My main gripes with the current state of music journalism is how impersonal most of it is and the lack of preparation or effort put into reviews and interviews. Also it seems that the barrier to entry / the quality of writing for glorified tumblr blogs or online magazines is at rock bottom.
Compare music journalism with game journalism for example. While the two may be dissimilar in the way we interact with them they can effect us in the same way. Every time we listen to music how we feel or what we think is usually very personal to us, it's a unique experience to every person. However looking across at an expanse of music reviews you could replace the author name with any other journalist and you wouldn't even know it. There's no personal hook, nothing "real" to latch onto. Most reviews descend into, "how many references to other / more obscure artists can I fit in to show I know what I'm talking about" Or "Let me show you how good/shit my vocabulary is by describing the track to you" in a post-radiorip-straight-to-youtube world where actually hearing the track would surely serve me better.

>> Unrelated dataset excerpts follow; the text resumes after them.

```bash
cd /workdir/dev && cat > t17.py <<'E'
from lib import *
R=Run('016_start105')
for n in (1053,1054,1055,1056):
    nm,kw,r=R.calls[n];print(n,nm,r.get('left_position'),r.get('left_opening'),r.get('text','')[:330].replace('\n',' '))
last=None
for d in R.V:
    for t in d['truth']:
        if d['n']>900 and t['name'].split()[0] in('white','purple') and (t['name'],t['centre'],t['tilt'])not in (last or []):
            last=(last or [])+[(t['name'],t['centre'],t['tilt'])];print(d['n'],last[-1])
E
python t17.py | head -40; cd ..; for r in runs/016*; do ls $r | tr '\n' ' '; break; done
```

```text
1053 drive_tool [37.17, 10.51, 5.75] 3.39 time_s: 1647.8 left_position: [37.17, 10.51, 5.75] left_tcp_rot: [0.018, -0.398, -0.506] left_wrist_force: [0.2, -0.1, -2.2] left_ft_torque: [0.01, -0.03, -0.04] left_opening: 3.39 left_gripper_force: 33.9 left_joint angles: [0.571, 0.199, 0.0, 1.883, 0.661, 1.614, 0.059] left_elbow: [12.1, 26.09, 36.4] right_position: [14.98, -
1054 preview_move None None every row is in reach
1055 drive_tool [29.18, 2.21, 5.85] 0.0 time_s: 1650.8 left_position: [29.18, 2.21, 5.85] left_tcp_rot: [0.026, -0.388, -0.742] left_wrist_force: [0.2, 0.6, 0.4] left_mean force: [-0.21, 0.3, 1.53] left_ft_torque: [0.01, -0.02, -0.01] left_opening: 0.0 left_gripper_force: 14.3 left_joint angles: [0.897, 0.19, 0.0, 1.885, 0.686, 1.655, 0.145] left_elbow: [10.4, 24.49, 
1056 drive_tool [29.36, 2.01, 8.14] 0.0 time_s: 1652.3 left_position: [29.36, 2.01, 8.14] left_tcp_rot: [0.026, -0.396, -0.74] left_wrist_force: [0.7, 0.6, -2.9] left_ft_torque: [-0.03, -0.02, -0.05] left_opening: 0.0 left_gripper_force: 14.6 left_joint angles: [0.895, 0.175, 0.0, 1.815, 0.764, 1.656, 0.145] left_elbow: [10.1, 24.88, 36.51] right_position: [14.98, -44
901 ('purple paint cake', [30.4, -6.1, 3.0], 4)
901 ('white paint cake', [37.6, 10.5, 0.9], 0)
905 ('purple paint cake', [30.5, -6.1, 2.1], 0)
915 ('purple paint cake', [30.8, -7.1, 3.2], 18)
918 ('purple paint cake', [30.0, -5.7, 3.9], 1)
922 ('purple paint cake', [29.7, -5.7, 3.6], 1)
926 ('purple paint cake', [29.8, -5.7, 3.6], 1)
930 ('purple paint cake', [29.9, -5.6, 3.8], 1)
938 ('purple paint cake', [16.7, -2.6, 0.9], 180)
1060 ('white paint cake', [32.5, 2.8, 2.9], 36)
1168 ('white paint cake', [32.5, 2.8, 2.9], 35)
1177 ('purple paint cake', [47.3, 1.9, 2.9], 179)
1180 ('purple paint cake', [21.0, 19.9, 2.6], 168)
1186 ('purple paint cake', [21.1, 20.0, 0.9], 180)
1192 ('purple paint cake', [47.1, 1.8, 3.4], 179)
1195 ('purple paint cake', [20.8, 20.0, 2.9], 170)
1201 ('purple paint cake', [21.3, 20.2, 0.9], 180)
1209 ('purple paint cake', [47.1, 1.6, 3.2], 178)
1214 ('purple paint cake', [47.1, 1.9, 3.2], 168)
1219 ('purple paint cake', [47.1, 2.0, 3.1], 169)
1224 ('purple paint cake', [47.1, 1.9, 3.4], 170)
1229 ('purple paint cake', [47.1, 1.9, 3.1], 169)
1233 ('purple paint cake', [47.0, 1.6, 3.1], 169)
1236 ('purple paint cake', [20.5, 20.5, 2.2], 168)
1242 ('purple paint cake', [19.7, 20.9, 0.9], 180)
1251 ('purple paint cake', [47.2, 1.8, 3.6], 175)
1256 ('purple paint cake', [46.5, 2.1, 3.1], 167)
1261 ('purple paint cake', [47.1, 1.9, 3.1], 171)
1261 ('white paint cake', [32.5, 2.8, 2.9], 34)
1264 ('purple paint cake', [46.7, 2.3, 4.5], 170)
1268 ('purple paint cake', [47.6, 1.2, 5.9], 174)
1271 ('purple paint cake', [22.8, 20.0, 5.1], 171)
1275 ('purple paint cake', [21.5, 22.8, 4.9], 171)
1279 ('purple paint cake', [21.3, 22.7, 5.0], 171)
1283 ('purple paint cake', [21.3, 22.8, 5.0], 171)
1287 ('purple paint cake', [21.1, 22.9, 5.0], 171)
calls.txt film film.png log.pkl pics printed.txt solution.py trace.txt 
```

Obviously I'm not asking for more "I listened to Burial for the first time and it made remember..." sob stories. I'm sure there are enough of those as it is, I'm just saying injecting a bit of personality into writing isn't hard but I guess people just find it exposing. However if you're worried about revealing something about yourself in such a subjective industry then, in my eyes, you're doomed to mediocrity.
Also humour is virtually non-existent, partially due to the impersonal problem. As an abstract example,
here's a review of a niche game about being a lady written by the brilliant John Walker. Stripping away the subject matter, it's the personal point of view and sarcastic humour that make it a funny engaging read about an otherwise dull subject matter. Also to note, the subject matter is clearly nothing headline grabbing, but the article was written anyway.
Covering news or releases by big artists quickly to get hits shouldn't be the priority or the thing that draws your readers to your blog, instead it should be the quality of content.
Journalism should go hand in hand with investigation but, as discussed some time ago whilst I was but a lurker on this forum, due the culture of press-releases and promotion journalists just have to open their email in the morning and transform any number of the press releases into an "article" with very little effort.
One of the simplest form of investigation is the interview yet as we've already seen it can be done so badly that it will deliver bland, uninteresting results that could potential lead to both parties looking like
Elijah in a chair idiots.
Here is, what I believe is, one of the best interviews in recent memory. It starts off with the standard motive of trying to promote an album before release but naturally becomes something more and steers its way around other revealing topics that rightful lead to every other blog linking to it. This didn't even seem that difficult, its not even like the interviewer displayed any sign of in-depth background investigation before the interview, but its done well.
(Obviously the Blackdown interviews go without saying as great bits of reading)
If I can find out the information retrieved from an interview from another done 6 months back what is the point? Original, subject specific questions aren't hard to conjure if the research is done properly. A great example of this within the realm of music journalism is Nardwar.
Very well researched, unique style, gets great answers from everyone he interviews and certainly nothing you'll find anywhere else.